MPs seek financial help for patients with rare diseases

Twenty-four parliamentarians across party lines have approached Union health and family welfare minister Mansukh Mandaviya, underlining the need for sustainable funding support for certain diseases under the National Policy for Rare Diseases 2021.

In a memorandum signed on Rare Disease Day, they said: “Patients diagnosed with ultra-rare genetic conditions, including lysosomal storage disorders (LSDs), would require sustainable funding support. Classified as Group 3a conditions in the National Policy for Rare Diseases, 2021, we would like to draw your attention and seek measures in putting up a mechanism to ensure continuity for all these patients, subject to a review of the progress of these patients by competent members of the Central Technical Committee on Rare Diseases set up by MoHFW.”

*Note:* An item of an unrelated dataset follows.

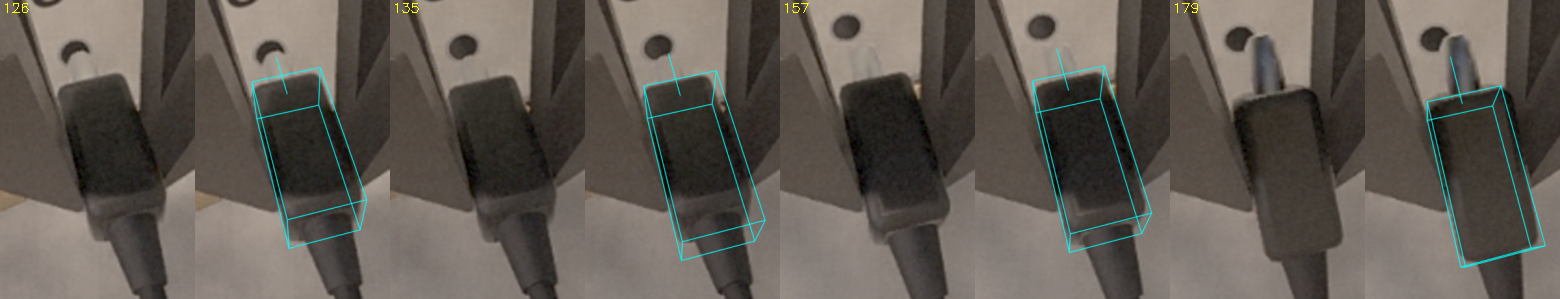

MPs Fauzia Khan, Amiee Yajnik, Kumar Ketkar, Manoj Kumar Jha, Santanu Sen, and N S Kanimozhi are among those who signed the memorandum.

Fauzia, the convenor of this support group, said: “In the past few months, we have been approached by several patients from different regions, citing delays in treatment despite the availability of funding support by MoHFW. This unending delay on the part of the Centres of Excellence (CoEs) has caused serious concern and anxiety to the patients and their families.”

She added, “Most of these patients are diagnosed with life-threatening rare genetic conditions, including lysosomal storage disorders like Gaucher disease, Pompe disease, and Fabry disease.”